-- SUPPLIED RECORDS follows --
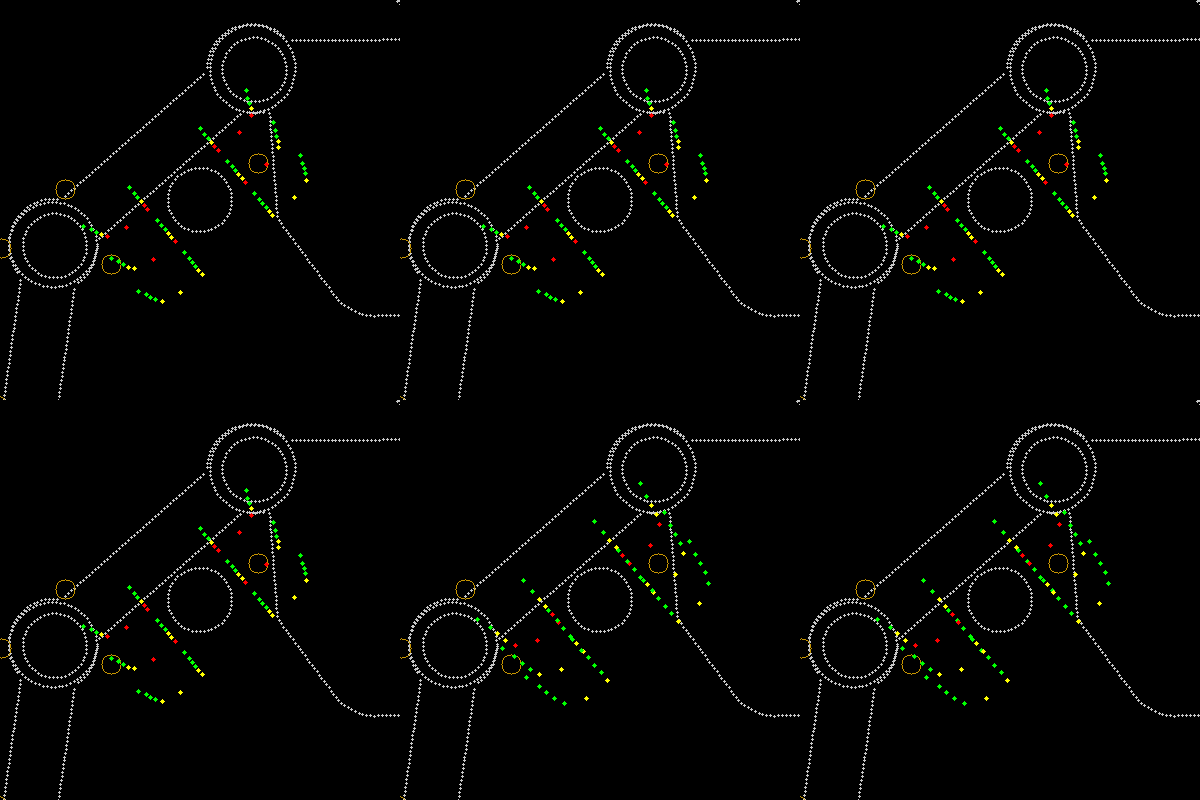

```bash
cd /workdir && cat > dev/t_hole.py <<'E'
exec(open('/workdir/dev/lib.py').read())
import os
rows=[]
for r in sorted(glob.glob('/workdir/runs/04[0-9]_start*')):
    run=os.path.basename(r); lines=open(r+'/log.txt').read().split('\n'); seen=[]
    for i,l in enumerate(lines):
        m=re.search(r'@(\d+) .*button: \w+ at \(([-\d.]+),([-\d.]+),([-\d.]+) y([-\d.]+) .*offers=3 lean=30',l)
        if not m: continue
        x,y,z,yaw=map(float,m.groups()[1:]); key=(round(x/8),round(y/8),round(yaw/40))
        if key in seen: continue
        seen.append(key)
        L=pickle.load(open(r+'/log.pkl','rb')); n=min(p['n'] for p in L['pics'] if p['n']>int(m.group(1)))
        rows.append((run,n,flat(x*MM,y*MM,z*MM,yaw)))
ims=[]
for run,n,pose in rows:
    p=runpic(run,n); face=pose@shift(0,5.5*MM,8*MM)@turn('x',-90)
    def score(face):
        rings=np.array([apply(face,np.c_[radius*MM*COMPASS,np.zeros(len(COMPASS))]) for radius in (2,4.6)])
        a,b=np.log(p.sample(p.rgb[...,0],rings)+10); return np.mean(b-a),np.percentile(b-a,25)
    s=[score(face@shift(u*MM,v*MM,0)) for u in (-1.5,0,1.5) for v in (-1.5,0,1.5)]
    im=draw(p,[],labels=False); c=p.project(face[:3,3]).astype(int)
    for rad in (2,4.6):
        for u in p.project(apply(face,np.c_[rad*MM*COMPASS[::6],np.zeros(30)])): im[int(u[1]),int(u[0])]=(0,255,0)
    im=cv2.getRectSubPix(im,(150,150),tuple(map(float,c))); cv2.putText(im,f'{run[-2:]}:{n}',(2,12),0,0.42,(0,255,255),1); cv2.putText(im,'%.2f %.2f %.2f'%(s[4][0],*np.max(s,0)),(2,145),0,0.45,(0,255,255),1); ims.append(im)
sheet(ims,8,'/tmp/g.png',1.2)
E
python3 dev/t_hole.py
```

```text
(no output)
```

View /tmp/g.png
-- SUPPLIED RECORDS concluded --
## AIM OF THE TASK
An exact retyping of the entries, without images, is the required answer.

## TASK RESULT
```bash
cd /workdir && cat > dev/t_hole.py <<'E'
exec(open('/workdir/dev/lib.py').read())
import os
rows=[]
for r in sorted(glob.glob('/workdir/runs/04[0-9]_start*')):
    run=os.path.basename(r); lines=open(r+'/log.txt').read().split('\n'); seen=[]
    for i,l in enumerate(lines):
        m=re.search(r'@(\d+) .*button: \w+ at \(([-\d.]+),([-\d.]+),([-\d.]+) y([-\d.]+) .*offers=3 lean=30',l)
        if not m: continue
        x,y,z,yaw=map(float,m.groups()[1:]); key=(round(x/8),round(y/8),round(yaw/40))
        if key in seen: continue
        seen.append(key)
        L=pickle.load(open(r+'/log.pkl','rb')); n=min(p['n'] for p in L['pics'] if p['n']>int(m.group(1)))
        rows.append((run,n,flat(x*MM,y*MM,z*MM,yaw)))
ims=[]
for run,n,pose in rows:
    p=runpic(run,n); face=pose@shift(0,5.5*MM,8*MM)@turn('x',-90)
    def score(face):
        rings=np.array([apply(face,np.c_[radius*MM*COMPASS,np.zeros(len(COMPASS))]) for radius in (2,4.6)])
        a,b=np.log(p.sample(p.rgb[...,0],rings)+10); return np.mean(b-a),np.percentile(b-a,25)
    s=[score(face@shift(u*MM,v*MM,0)) for u in (-1.5,0,1.5) for v in (-1.5,0,1.5)]
    im=draw(p,[],labels=False); c=p.project(face[:3,3]).astype(int)
    for rad in (2,4.6):
        for u in p.project(apply(face,np.c_[rad*MM*COMPASS[::6],np.zeros(30)])): im[int(u[1]),int(u[0])]=(0,255,0)
    im=cv2.getRectSubPix(im,(150,150),tuple(map(float,c))); cv2.putText(im,f'{run[-2:]}:{n}',(2,12),0,0.42,(0,255,255),1); cv2.putText(im,'%.2f %.2f %.2f'%(s[4][0],*np.max(s,0)),(2,145),0,0.45,(0,255,255),1); ims.append(im)
sheet(ims,8,'/tmp/g.png',1.2)
E
python3 dev/t_hole.py
```

```text
(no output)
```

View /tmp/g.png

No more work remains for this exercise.